A method for constructing a confidence bound for the actual error rate of a prediction rule in high dimensions

Kevin K. Dobbin

National Cancer Institute, 6130 Executive Boulevard, EPN Room 8124, Rockville, MD 20892, USA dobbinke{at}mail.nih.gov

Constructing a confidence interval for the actual, conditional error rate of a prediction rule from multivariate data is problematic because this error rate is not a population parameter in the traditional sense—it is a functional of the training set. When the training set changes, so does this "parameter." A valid method for constructing confidence intervals for the actual error rate had been previously developed by McLachlan.

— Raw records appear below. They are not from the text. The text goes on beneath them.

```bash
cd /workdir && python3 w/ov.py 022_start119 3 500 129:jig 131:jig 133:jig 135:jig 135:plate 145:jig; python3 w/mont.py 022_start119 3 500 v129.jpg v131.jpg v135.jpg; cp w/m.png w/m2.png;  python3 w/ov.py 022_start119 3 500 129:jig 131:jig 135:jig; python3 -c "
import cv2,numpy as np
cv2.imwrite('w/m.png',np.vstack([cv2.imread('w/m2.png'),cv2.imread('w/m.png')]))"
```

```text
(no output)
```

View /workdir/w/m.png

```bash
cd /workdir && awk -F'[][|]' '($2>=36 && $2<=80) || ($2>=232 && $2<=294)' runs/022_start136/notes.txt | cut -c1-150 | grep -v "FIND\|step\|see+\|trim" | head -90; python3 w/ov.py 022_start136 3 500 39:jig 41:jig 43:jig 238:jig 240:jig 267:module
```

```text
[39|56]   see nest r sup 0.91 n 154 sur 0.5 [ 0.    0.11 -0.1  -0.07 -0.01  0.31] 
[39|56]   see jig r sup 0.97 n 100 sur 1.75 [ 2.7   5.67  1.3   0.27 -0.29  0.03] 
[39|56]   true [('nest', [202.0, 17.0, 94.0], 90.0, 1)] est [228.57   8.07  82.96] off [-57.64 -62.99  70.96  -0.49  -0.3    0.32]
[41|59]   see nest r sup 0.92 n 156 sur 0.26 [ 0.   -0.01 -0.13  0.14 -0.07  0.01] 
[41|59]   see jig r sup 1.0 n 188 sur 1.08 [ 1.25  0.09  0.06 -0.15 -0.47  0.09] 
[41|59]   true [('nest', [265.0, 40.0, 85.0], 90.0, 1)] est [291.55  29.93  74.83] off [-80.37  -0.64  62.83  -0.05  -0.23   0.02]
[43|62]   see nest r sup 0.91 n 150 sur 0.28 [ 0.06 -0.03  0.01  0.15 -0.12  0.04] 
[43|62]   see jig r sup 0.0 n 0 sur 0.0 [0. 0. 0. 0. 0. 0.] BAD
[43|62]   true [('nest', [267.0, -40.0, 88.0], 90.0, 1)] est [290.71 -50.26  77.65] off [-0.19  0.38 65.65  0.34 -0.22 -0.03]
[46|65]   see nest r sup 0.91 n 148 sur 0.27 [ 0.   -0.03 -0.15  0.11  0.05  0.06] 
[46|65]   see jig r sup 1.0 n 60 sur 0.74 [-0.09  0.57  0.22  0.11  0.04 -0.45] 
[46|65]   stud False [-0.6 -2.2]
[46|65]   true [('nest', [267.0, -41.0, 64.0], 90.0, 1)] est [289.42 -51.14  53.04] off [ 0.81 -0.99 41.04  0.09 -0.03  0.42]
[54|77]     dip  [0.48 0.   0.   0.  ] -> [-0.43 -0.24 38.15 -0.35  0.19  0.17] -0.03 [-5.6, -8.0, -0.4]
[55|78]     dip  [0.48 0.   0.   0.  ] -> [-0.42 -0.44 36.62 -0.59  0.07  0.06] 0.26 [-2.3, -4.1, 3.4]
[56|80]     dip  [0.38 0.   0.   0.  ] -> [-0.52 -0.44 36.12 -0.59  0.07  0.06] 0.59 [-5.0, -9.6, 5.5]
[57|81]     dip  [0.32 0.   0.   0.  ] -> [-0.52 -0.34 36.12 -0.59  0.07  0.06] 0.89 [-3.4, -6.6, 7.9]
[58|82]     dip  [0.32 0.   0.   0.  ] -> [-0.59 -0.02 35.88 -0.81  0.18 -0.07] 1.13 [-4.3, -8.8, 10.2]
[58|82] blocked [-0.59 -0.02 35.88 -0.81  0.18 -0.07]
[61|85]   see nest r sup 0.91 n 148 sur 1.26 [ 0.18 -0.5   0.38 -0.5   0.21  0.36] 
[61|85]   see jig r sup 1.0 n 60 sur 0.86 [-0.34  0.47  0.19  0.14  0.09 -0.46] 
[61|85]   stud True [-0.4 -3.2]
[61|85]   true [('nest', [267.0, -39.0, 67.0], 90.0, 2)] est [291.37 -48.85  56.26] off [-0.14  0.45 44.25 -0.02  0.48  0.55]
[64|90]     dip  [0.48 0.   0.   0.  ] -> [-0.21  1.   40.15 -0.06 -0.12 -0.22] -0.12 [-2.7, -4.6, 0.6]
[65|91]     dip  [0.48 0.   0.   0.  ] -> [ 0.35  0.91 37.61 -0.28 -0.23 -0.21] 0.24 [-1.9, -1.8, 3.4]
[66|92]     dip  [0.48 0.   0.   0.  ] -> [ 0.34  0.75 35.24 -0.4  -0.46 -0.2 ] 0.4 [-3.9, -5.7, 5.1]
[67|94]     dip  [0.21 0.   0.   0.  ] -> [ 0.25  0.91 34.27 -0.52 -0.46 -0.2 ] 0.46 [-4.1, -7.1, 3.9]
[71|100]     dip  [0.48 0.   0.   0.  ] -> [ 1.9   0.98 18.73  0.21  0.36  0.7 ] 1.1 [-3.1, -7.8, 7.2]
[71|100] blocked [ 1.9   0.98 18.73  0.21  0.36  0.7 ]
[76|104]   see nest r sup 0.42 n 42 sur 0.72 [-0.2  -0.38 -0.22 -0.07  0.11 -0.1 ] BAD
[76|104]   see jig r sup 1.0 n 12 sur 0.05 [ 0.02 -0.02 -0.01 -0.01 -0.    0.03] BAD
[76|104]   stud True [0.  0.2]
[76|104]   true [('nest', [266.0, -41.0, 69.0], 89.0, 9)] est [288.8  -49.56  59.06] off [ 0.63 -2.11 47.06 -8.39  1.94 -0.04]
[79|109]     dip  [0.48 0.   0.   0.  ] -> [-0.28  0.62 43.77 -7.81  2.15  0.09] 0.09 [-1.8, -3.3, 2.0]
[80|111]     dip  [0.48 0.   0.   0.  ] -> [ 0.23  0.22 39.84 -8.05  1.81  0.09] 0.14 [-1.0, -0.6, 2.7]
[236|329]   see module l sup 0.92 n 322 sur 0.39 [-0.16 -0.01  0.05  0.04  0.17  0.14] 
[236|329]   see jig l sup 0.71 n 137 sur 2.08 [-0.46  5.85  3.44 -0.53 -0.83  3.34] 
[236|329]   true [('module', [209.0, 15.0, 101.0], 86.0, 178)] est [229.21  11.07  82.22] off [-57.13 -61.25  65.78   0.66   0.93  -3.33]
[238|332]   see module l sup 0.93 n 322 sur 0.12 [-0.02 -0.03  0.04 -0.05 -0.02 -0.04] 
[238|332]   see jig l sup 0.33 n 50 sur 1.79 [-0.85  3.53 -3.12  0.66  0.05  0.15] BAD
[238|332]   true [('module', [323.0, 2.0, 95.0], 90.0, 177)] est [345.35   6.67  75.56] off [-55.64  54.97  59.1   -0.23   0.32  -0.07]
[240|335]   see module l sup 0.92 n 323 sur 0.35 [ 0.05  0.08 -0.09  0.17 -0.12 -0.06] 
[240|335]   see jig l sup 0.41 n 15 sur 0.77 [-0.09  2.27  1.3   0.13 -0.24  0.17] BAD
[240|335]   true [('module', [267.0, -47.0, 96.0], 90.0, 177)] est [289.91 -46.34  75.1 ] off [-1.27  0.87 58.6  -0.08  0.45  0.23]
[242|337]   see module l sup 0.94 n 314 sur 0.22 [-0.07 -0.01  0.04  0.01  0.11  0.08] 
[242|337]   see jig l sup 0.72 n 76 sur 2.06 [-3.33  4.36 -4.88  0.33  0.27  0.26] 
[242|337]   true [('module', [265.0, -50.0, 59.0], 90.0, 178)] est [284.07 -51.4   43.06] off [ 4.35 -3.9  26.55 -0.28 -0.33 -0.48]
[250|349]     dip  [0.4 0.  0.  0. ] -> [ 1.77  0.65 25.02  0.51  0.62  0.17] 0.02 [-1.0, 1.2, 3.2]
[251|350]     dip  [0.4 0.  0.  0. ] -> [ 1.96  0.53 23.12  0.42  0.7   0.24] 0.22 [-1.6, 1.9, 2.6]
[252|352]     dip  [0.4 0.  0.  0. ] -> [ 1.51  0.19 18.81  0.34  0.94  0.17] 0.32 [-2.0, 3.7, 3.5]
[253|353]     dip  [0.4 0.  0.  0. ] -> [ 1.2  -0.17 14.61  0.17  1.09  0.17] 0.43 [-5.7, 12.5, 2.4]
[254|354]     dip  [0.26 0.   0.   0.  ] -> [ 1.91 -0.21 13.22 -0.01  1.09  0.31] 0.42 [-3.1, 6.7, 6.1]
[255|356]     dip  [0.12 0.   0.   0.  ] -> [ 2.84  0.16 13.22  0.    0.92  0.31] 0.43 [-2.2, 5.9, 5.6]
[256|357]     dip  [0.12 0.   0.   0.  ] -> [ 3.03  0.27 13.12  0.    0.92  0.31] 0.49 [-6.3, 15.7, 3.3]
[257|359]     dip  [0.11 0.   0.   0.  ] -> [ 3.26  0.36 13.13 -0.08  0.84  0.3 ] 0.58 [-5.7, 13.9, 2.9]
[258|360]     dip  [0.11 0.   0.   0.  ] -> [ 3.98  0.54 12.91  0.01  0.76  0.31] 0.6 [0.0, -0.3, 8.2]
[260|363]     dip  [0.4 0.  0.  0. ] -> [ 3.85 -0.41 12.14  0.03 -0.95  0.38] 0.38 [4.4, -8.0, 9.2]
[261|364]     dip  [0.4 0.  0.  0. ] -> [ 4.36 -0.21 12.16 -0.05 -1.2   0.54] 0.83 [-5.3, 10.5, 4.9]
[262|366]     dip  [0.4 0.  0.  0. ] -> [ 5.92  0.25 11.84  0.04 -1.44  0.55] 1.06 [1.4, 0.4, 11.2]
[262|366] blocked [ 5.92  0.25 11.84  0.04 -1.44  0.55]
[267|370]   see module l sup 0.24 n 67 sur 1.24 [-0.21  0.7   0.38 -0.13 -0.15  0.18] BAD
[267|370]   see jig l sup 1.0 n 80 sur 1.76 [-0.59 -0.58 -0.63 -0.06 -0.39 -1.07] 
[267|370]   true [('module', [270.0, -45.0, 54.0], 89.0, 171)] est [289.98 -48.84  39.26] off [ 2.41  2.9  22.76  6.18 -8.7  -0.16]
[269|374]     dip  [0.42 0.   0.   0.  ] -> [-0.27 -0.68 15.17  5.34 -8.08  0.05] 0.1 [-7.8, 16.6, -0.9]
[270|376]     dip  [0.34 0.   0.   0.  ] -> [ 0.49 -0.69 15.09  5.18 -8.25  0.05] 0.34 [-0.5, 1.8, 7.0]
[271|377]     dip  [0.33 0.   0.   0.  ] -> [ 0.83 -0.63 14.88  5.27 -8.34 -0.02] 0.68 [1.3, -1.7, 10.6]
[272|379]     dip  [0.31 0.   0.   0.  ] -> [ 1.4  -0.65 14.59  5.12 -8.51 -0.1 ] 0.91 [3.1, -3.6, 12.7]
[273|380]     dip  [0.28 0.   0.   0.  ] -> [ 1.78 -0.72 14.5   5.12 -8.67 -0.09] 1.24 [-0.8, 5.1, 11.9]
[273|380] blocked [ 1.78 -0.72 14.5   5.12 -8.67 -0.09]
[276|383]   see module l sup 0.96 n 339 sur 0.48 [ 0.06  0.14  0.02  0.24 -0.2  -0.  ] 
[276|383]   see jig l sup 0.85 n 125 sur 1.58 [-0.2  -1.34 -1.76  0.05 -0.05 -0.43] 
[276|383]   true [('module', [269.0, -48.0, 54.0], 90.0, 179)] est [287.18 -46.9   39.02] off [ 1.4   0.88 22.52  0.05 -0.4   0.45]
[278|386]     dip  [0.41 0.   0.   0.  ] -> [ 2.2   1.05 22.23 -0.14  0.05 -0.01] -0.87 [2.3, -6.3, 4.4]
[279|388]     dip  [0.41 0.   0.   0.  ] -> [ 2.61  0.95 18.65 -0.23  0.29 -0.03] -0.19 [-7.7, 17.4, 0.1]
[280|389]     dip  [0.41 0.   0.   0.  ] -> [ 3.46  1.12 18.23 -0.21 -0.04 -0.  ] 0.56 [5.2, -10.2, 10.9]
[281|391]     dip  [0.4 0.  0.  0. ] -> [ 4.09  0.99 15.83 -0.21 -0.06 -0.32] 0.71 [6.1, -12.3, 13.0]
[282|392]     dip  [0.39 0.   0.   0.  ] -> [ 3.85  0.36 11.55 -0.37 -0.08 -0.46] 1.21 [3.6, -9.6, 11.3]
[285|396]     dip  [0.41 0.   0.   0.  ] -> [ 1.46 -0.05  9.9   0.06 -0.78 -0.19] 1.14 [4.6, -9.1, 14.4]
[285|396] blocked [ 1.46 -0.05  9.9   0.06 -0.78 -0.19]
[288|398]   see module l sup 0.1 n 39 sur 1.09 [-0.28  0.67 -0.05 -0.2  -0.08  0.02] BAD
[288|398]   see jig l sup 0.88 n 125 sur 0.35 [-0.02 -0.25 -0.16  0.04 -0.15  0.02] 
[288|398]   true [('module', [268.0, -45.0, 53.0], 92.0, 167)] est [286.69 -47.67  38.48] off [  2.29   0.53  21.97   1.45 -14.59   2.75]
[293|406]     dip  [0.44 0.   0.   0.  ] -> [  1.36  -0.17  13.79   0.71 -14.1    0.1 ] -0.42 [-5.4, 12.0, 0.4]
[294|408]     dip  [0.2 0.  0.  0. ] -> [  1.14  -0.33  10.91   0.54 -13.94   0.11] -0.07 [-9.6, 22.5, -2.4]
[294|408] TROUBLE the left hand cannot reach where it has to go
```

However, McLachlan's method cannot be applied in many cancer research settings because it requires the number of samples to be much larger than the number of dimensions (n >> p), and it assumes that no dimension-reducing feature selection step is performed. Here, an alternative to McLachlan's method is presented that can be applied when p >> n, with an additional adjustment in the presence of feature selection. Coverage probabilities of the new method are shown to be nominal or conservative over a wide range of scenarios. The new method is relatively simple to implement and not computationally burdensome.

Keywords: Accuracy; Confidence interval; Error rate; Prediction

Received February 25, 2008; revised September 2, 2008; accepted for publication September 18, 2008.